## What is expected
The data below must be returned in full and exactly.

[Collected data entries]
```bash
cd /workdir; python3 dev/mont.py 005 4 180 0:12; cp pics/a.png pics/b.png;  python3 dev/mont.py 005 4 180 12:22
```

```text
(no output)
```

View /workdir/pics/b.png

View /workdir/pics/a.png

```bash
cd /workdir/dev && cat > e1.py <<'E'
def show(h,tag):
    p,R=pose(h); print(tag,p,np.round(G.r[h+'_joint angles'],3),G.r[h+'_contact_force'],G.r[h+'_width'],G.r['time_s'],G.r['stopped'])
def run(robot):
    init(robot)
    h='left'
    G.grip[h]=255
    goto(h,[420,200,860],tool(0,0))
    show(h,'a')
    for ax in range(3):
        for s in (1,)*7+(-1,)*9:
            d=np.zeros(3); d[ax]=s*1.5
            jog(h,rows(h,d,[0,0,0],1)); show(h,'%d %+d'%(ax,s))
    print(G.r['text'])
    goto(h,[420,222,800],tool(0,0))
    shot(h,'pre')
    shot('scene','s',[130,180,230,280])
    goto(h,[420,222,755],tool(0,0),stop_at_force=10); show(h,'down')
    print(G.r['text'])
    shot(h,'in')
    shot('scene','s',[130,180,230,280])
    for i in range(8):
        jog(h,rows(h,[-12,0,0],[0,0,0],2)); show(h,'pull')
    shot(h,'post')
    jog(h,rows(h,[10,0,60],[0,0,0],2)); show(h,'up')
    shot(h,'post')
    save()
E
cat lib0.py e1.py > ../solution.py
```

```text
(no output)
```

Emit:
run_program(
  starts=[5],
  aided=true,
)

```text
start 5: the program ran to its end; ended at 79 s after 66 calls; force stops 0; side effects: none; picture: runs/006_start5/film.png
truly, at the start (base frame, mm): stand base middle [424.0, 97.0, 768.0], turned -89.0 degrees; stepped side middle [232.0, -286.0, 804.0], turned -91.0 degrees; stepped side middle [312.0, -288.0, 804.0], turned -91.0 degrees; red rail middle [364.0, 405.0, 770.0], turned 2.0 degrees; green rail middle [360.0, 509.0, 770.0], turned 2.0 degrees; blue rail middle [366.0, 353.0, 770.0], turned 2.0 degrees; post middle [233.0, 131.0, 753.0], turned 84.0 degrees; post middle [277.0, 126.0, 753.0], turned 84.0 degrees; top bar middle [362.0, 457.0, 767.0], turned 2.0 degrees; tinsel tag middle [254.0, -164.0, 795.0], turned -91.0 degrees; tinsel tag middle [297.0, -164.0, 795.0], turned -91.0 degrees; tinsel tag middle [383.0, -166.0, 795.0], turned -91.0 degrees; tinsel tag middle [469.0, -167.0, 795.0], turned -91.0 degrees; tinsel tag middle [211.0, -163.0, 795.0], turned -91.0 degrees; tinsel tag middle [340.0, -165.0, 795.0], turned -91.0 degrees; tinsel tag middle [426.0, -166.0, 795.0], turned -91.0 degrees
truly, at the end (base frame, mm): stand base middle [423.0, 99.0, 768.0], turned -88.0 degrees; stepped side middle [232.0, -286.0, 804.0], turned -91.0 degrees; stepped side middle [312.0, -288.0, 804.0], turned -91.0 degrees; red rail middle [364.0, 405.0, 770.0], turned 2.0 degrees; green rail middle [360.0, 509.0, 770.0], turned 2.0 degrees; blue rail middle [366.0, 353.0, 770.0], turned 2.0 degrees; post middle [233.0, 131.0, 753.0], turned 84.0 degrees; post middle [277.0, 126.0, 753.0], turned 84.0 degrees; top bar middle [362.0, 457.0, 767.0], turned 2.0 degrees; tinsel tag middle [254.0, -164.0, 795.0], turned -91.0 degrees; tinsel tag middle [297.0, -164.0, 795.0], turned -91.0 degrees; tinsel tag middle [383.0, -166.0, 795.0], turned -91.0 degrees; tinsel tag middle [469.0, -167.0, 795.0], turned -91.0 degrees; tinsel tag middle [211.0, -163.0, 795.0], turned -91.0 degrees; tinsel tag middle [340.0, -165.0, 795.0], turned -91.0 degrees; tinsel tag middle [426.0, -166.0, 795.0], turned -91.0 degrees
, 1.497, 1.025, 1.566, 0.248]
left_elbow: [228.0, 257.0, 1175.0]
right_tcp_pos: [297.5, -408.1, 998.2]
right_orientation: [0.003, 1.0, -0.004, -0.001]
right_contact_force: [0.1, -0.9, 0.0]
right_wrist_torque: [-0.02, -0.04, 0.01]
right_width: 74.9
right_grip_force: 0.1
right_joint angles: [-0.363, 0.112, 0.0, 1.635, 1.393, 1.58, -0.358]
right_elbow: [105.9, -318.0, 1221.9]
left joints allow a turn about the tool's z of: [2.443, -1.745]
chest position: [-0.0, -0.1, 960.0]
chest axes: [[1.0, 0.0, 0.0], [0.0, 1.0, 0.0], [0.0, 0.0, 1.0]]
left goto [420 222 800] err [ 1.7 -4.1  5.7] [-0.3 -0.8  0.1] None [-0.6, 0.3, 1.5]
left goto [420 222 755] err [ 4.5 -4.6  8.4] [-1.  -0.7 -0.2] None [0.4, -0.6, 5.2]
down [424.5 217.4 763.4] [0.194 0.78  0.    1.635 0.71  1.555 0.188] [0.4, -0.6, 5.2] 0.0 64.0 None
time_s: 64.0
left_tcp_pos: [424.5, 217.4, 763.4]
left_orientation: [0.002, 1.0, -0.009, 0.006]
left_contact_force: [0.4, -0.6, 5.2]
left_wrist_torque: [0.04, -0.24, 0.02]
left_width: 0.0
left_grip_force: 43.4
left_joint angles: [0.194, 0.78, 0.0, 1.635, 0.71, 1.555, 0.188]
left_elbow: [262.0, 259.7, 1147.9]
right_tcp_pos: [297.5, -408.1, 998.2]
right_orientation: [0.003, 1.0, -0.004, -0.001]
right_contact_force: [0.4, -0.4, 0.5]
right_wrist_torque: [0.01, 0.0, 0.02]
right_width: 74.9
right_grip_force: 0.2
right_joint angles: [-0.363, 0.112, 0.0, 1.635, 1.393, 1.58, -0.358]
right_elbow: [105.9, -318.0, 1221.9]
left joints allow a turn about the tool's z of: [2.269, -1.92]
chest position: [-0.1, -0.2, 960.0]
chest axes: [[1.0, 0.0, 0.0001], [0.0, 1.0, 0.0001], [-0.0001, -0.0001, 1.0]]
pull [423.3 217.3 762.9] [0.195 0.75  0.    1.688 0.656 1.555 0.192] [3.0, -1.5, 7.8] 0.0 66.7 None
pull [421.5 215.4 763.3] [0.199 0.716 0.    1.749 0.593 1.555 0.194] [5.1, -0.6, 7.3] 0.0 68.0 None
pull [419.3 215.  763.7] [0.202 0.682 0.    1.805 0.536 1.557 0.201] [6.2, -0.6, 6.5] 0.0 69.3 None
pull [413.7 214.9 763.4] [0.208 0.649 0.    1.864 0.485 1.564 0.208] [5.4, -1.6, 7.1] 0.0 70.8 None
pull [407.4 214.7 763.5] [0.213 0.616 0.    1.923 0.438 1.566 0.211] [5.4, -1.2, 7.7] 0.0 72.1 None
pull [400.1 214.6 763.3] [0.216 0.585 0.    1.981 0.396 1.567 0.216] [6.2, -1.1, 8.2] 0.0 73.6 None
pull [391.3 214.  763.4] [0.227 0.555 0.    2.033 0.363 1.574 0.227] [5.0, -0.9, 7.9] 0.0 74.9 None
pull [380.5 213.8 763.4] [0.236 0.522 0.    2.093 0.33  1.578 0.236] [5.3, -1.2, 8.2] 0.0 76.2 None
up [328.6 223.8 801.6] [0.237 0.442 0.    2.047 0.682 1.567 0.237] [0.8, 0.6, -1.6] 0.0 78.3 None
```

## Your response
```bash
cd /workdir; python3 dev/mont.py 005 4 180 0:12; cp pics/a.png pics/b.png;  python3 dev/mont.py 005 4 180 12:22
```

```text
(no output)
```

View /workdir/pics/b.png

View /workdir/pics/a.png

```bash
cd /workdir/dev && cat > e1.py <<'E'
def show(h,tag):
    p,R=pose(h); print(tag,p,np.round(G.r[h+'_joint angles'],3),G.r[h+'_contact_force'],G.r[h+'_width'],G.r['time_s'],G.r['stopped'])
def run(robot):
    init(robot)
    h='left'
    G.grip[h]=255
    goto(h,[420,200,860],tool(0,0))
    show(h,'a')
    for ax in range(3):
        for s in (1,)*7+(-1,)*9:
            d=np.zeros(3); d[ax]=s*1.5
            jog(h,rows(h,d,[0,0,0],1)); show(h,'%d %+d'%(ax,s))
    print(G.r['text'])
    goto(h,[420,222,800],tool(0,0))
    shot(h,'pre')
    shot('scene','s',[130,180,230,280])
    goto(h,[420,222,755],tool(0,0),stop_at_force=10); show(h,'down')
    print(G.r['text'])
    shot(h,'in')
    shot('scene','s',[130,180,230,280])
    for i in range(8):
        jog(h,rows(h,[-12,0,0],[0,0,0],2)); show(h,'pull')
    shot(h,'post')
    jog(h,rows(h,[10,0,60],[0,0,0],2)); show(h,'up')
    shot(h,'post')
    save()
E
cat lib0.py e1.py > ../solution.py
```

```text
(no output)
```

Emit:
run_program(
  starts=[5],
  aided=true,
)

```text
start 5: the program ran to its end; ended at 79 s after 66 calls; force stops 0; side effects: none; picture: runs/006_start5/film.png
truly, at the start (base frame, mm): stand base middle [424.0, 97.0, 768.0], turned -89.0 degrees; stepped side middle [232.0, -286.0, 804.0], turned -91.0 degrees; stepped side middle [312.0, -288.0, 804.0], turned -91.0 degrees; red rail middle [364.0, 405.0, 770.0], turned 2.0 degrees; green rail middle [360.0, 509.0, 770.0], turned 2.0 degrees; blue rail middle [366.0, 353.0, 770.0], turned 2.0 degrees; post middle [233.0, 131.0, 753.0], turned 84.0 degrees; post middle [277.0, 126.0, 753.0], turned 84.0 degrees; top bar middle [362.0, 457.0, 767.0], turned 2.0 degrees; tinsel tag middle [254.0, -164.0, 795.0], turned -91.0 degrees; tinsel tag middle [297.0, -164.0, 795.0], turned -91.0 degrees; tinsel tag middle [383.0, -166.0, 795.0], turned -91.0 degrees; tinsel tag middle [469.0, -167.0, 795.0], turned -91.0 degrees; tinsel tag middle [211.0, -163.0, 795.0], turned -91.0 degrees; tinsel tag middle [340.0, -165.0, 795.0], turned -91.0 degrees; tinsel tag middle [426.0, -166.0, 795.0], turned -91.0 degrees
truly, at the end (base frame, mm): stand base middle [423.0, 99.0, 768.0], turned -88.0 degrees; stepped side middle [232.0, -286.0, 804.0], turned -91.0 degrees; stepped side middle [312.0, -288.0, 804.0], turned -91.0 degrees; red rail middle [364.0, 405.0, 770.0], turned 2.0 degrees; green rail middle [360.0, 509.0, 770.0], turned 2.0 degrees; blue rail middle [366.0, 353.0, 770.0], turned 2.0 degrees; post middle [233.0, 131.0, 753.0], turned 84.0 degrees; post middle [277.0, 126.0, 753.0], turned 84.0 degrees; top bar middle [362.0, 457.0, 767.0], turned 2.0 degrees; tinsel tag middle [254.0, -164.0, 795.0], turned -91.0 degrees; tinsel tag middle [297.0, -164.0, 795.0], turned -91.0 degrees; tinsel tag middle [383.0, -166.0, 795.0], turned -91.0 degrees; tinsel tag middle [469.0, -167.0, 795.0], turned -91.0 degrees; tinsel tag middle [211.0, -163.0, 795.0], turned -91.0 degrees; tinsel tag middle [340.0, -165.0, 795.0], turned -91.0 degrees; tinsel tag middle [426.0, -166.0, 795.0], turned -91.0 degrees
, 1.497, 1.025, 1.566, 0.248]
left_elbow: [228.0, 257.0, 1175.0]
right_tcp_pos: [297.5, -408.1, 998.2]
right_orientation: [0.003, 1.0, -0.004, -0.001]
right_contact_force: [0.1, -0.9, 0.0]
right_wrist_torque: [-0.02, -0.04, 0.01]
right_width: 74.9
right_grip_force: 0.1
right_joint angles: [-0.363, 0.112, 0.0, 1.635, 1.393, 1.58, -0.358]
right_elbow: [105.9, -318.0, 1221.9]
left joints allow a turn about the tool's z of: [2.443, -1.745]
chest position: [-0.0, -0.1, 960.0]
chest axes: [[1.0, 0.0, 0.0], [0.0, 1.0, 0.0], [0.0, 0.0, 1.0]]
left goto [420 222 800] err [ 1.7 -4.1  5.7] [-0.3 -0.8  0.1] None [-0.6, 0.3, 1.5]
left goto [420 222 755] err [ 4.5 -4.6  8.4] [-1.  -0.7 -0.2] None [0.4, -0.6, 5.2]
down [424.5 217.4 763.4] [0.194 0.78  0.    1.635 0.71  1.555 0.188] [0.4, -0.6, 5.2] 0.0 64.0 None
time_s: 64.0
left_tcp_pos: [424.5, 217.4, 763.4]
left_orientation: [0.002, 1.0, -0.009, 0.006]
left_contact_force: [0.4, -0.6, 5.2]
left_wrist_torque: [0.04, -0.24, 0.02]
left_width: 0.0
left_grip_force: 43.4
left_joint angles: [0.194, 0.78, 0.0, 1.635, 0.71, 1.555, 0.188]
left_elbow: [262.0, 259.7, 1147.9]
right_tcp_pos: [297.5, -408.1, 998.2]
right_orientation: [0.003, 1.0, -0.004, -0.001]
right_contact_force: [0.4, -0.4, 0.5]
right_wrist_torque: [0.01, 0.0, 0.02]
right_width: 74.9
right_grip_force: 0.2
right_joint angles: [-0.363, 0.112, 0.0, 1.635, 1.393, 1.58, -0.358]
right_elbow: [105.9, -318.0, 1221.9]
left joints allow a turn about the tool's z of: [2.269, -1.92]
chest position: [-0.1, -0.2, 960.0]
chest axes: [[1.0, 0.0, 0.0001], [0.0, 1.0, 0.0001], [-0.0001, -0.0001, 1.0]]
pull [423.3 217.3 762.9] [0.195 0.75  0.    1.688 0.656 1.555 0.192] [3.0, -1.5, 7.8] 0.0 66.7 None
pull [421.5 215.4 763.3] [0.199 0.716 0.    1.749 0.593 1.555 0.194] [5.1, -0.6, 7.3] 0.0 68.0 None
pull [419.3 215.  763.7] [0.202 0.682 0.    1.805 0.536 1.557 0.201] [6.2, -0.6, 6.5] 0.0 69.3 None
pull [413.7 214.9 763.4] [0.208 0.649 0.    1.864 0.485 1.564 0.208] [5.4, -1.6, 7.1] 0.0 70.8 None
pull [407.4 214.7 763.5] [0.213 0.616 0.    1.923 0.438 1.566 0.211] [5.4, -1.2, 7.7] 0.0 72.1 None
pull [400.1 214.6 763.3] [0.216 0.585 0.    1.981 0.396 1.567 0.216] [6.2, -1.1, 8.2] 0.0 73.6 None
pull [391.3 214.  763.4] [0.227 0.555 0.    2.033 0.363 1.574 0.227] [5.0, -0.9, 7.9] 0.0 74.9 None
pull [380.5 213.8 763.4] [0.236 0.522 0.    2.093 0.33  1.578 0.236] [5.3, -1.2, 8.2] 0.0 76.2 None
up [328.6 223.8 801.6] [0.237 0.442 0.    2.047 0.682 1.567 0.237] [0.8, 0.6, -1.6] 0.0 78.3 None
```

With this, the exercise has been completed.